🤖 AI Summary
Current text-to-image generation models are constrained by either local supervision—requiring multi-step iterative refinement—or knowledge distillation—which depends on pre-trained teacher models—thus failing to simultaneously support arbitrary-step inference and end-to-end training from scratch. This paper introduces Self-E, the first teacher-free, step-agnostic end-to-end flow matching framework. Self-E unifies local flow matching learning with global consistency optimization via a dynamic self-assessment mechanism. It further incorporates self-supervised score estimation and differentiable trajectory modeling, enabling continuous, fine-grained control of inference steps (1–50) within a single model. Experiments demonstrate that Self-E achieves superior image quality over state-of-the-art methods at 1–4 steps; matches SOTA flow matching performance at 50 steps; and exhibits monotonic performance improvement as the number of inference steps increases.
📝 Abstract
We introduce the Self-Evaluating Model (Self-E), a novel, from-scratch training approach for text-to-image generation that supports any-step inference. Self-E learns from data similarly to a Flow Matching model, while simultaneously employing a novel self-evaluation mechanism: it evaluates its own generated samples using its current score estimates, effectively serving as a dynamic self-teacher.

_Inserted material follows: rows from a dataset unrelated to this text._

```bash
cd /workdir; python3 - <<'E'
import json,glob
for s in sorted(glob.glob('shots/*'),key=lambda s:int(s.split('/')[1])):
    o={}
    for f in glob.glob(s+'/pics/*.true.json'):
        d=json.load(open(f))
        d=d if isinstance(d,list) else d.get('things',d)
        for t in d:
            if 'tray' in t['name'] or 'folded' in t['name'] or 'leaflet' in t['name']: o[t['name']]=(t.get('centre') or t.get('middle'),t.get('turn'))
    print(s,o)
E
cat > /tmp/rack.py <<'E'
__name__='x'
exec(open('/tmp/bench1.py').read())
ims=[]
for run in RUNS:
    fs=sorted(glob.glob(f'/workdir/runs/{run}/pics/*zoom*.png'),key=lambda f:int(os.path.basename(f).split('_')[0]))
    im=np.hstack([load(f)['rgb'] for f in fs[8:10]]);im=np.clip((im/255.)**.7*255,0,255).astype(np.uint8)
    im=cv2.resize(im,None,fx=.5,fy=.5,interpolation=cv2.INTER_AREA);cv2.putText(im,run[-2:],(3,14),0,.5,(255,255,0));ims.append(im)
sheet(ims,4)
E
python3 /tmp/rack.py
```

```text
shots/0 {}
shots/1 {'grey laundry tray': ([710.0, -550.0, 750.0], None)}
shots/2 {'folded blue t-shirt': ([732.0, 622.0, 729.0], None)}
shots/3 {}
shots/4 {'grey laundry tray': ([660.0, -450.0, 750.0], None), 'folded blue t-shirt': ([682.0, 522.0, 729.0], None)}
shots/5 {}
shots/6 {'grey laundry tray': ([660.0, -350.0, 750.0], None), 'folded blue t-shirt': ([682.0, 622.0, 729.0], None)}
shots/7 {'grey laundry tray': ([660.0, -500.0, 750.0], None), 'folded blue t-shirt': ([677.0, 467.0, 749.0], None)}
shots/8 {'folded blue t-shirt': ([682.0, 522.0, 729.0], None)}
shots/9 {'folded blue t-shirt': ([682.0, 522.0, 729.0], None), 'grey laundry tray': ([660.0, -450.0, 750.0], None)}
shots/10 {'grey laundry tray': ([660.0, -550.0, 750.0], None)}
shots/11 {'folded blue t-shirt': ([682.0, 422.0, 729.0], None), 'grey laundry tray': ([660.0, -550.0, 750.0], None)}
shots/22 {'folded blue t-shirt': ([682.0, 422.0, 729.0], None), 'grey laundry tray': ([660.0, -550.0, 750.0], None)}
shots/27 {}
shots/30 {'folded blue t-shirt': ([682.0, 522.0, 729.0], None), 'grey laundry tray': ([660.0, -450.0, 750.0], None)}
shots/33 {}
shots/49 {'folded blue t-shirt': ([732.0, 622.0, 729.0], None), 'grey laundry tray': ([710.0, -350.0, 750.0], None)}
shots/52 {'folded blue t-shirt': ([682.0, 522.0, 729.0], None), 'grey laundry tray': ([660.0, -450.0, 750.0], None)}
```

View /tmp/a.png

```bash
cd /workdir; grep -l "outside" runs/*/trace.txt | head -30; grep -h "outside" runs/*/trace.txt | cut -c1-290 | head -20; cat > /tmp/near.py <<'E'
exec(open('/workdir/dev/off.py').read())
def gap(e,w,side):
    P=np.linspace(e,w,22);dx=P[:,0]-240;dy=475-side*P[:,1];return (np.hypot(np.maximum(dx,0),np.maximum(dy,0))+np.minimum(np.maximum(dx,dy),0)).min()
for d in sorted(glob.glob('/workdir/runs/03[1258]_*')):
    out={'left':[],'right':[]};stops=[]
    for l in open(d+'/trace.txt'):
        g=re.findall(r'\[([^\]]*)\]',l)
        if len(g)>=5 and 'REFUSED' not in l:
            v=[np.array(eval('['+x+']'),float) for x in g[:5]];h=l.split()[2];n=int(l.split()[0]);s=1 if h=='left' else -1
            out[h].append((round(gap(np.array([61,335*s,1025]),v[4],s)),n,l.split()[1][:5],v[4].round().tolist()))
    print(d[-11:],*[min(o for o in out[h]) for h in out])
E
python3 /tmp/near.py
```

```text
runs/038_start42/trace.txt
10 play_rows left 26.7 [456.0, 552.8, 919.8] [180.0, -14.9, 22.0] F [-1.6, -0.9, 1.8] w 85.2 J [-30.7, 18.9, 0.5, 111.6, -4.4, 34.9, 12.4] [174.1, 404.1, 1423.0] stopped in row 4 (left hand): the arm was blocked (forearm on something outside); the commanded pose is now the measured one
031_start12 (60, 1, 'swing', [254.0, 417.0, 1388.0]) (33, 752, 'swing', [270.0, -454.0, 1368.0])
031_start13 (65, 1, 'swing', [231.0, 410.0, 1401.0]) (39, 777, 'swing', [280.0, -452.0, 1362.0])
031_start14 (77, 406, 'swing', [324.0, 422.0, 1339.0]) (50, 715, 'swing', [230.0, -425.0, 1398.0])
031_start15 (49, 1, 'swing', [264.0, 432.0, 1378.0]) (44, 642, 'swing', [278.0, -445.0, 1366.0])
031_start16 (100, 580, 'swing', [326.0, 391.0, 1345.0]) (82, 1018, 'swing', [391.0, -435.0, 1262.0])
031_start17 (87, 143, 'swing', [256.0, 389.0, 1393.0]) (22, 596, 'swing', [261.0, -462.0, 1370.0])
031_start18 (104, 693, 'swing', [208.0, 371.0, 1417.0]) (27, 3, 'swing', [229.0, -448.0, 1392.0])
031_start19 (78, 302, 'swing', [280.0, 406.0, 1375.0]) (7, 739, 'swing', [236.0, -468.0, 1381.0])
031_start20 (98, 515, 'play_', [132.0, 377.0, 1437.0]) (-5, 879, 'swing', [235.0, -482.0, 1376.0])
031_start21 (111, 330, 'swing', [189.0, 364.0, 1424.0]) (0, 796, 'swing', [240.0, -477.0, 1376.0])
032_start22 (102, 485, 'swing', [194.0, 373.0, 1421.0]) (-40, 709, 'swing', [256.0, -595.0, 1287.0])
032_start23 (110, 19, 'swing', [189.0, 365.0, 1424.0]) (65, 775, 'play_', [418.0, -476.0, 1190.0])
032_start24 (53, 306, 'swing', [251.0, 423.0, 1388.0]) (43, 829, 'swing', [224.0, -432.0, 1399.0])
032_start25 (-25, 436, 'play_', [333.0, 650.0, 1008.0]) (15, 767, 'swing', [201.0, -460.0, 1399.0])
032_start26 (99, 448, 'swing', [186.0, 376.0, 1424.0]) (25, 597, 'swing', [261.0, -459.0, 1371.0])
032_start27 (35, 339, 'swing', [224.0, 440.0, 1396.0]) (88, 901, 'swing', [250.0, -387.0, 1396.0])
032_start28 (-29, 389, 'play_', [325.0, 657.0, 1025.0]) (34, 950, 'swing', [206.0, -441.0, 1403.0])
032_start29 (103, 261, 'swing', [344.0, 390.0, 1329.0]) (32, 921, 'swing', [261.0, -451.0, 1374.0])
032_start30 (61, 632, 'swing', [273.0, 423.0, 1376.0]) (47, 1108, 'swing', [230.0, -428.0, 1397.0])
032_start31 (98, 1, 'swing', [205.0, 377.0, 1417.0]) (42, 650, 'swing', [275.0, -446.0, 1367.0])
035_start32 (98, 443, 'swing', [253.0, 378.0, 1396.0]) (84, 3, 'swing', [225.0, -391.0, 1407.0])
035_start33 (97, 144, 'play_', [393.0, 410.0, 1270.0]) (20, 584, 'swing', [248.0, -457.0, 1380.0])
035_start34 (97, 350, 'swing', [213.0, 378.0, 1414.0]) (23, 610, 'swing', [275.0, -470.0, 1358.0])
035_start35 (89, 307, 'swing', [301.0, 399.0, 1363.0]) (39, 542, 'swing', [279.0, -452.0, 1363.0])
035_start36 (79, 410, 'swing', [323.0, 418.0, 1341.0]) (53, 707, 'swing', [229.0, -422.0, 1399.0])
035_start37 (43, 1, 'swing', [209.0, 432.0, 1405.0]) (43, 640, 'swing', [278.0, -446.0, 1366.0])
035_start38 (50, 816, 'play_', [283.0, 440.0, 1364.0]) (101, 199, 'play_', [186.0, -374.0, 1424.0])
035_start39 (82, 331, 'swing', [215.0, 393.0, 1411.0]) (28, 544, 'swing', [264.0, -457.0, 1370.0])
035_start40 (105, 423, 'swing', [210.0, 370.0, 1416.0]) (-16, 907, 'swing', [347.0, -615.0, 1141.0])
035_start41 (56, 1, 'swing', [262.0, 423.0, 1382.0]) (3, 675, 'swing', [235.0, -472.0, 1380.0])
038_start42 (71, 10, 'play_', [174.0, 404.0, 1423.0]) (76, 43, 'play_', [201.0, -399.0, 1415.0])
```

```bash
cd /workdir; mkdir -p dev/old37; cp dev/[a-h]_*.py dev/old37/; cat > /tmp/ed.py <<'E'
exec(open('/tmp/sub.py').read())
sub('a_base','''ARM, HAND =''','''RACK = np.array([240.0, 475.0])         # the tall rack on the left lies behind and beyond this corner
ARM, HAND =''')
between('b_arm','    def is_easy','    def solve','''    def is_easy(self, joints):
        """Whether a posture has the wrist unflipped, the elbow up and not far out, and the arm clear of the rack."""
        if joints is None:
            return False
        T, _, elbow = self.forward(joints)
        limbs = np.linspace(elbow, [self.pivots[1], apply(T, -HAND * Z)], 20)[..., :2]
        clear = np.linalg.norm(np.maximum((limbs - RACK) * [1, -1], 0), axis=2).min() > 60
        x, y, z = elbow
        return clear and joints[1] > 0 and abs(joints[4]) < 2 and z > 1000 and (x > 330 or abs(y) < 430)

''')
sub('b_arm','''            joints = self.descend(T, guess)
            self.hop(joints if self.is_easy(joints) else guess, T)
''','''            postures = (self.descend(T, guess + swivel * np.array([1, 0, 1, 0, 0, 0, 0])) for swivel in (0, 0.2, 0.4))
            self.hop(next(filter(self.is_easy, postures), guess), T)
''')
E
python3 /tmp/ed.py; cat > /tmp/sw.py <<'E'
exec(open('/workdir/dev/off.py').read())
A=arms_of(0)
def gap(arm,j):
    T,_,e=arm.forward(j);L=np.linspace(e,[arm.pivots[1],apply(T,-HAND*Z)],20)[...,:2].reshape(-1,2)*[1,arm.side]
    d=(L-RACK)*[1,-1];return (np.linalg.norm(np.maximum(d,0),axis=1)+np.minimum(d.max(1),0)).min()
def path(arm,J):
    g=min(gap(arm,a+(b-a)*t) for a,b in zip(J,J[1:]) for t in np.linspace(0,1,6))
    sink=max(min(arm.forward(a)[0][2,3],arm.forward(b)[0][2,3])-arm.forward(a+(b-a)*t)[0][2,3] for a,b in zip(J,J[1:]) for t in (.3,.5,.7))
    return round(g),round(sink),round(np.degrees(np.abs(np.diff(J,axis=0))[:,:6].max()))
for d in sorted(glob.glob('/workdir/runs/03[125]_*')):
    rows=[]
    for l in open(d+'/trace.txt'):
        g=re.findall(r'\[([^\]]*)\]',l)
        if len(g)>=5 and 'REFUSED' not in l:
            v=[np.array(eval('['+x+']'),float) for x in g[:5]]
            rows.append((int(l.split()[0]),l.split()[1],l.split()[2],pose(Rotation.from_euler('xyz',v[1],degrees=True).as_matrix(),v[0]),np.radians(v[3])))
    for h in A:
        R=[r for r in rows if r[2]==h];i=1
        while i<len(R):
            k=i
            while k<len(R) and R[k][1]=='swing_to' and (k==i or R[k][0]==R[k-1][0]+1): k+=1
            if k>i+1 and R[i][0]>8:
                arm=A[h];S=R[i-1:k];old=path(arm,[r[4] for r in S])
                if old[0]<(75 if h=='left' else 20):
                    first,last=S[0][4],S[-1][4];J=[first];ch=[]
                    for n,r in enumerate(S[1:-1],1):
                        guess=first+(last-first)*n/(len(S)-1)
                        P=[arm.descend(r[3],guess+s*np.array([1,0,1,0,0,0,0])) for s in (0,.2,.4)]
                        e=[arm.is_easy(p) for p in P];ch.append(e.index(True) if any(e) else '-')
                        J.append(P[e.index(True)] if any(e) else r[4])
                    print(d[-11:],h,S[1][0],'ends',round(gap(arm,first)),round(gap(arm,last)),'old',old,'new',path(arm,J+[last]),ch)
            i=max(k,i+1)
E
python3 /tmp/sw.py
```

Unlike traditional diffusion or flow models, it does not rely solely on local supervision, which typically necessitates many inference steps. Unlike distillation-based approaches, it does not require a pretrained teacher. This combination of instantaneous local learning and self-driven global matching bridges the gap between the two paradigms, enabling the training of a high-quality text-to-image model from scratch that excels even at very low step counts. Extensive experiments on large-scale text-to-image benchmarks show that Self-E not only excels in few-step generation, but is also competitive with state-of-the-art Flow Matching models at 50 steps. We further find that its performance improves monotonically as inference steps increase, enabling both ultra-fast few-step generation and high-quality long-trajectory sampling within a single unified model. To our knowledge, Self-E is the first from-scratch, any-step text-to-image model, offering a unified framework for efficient and scalable generation.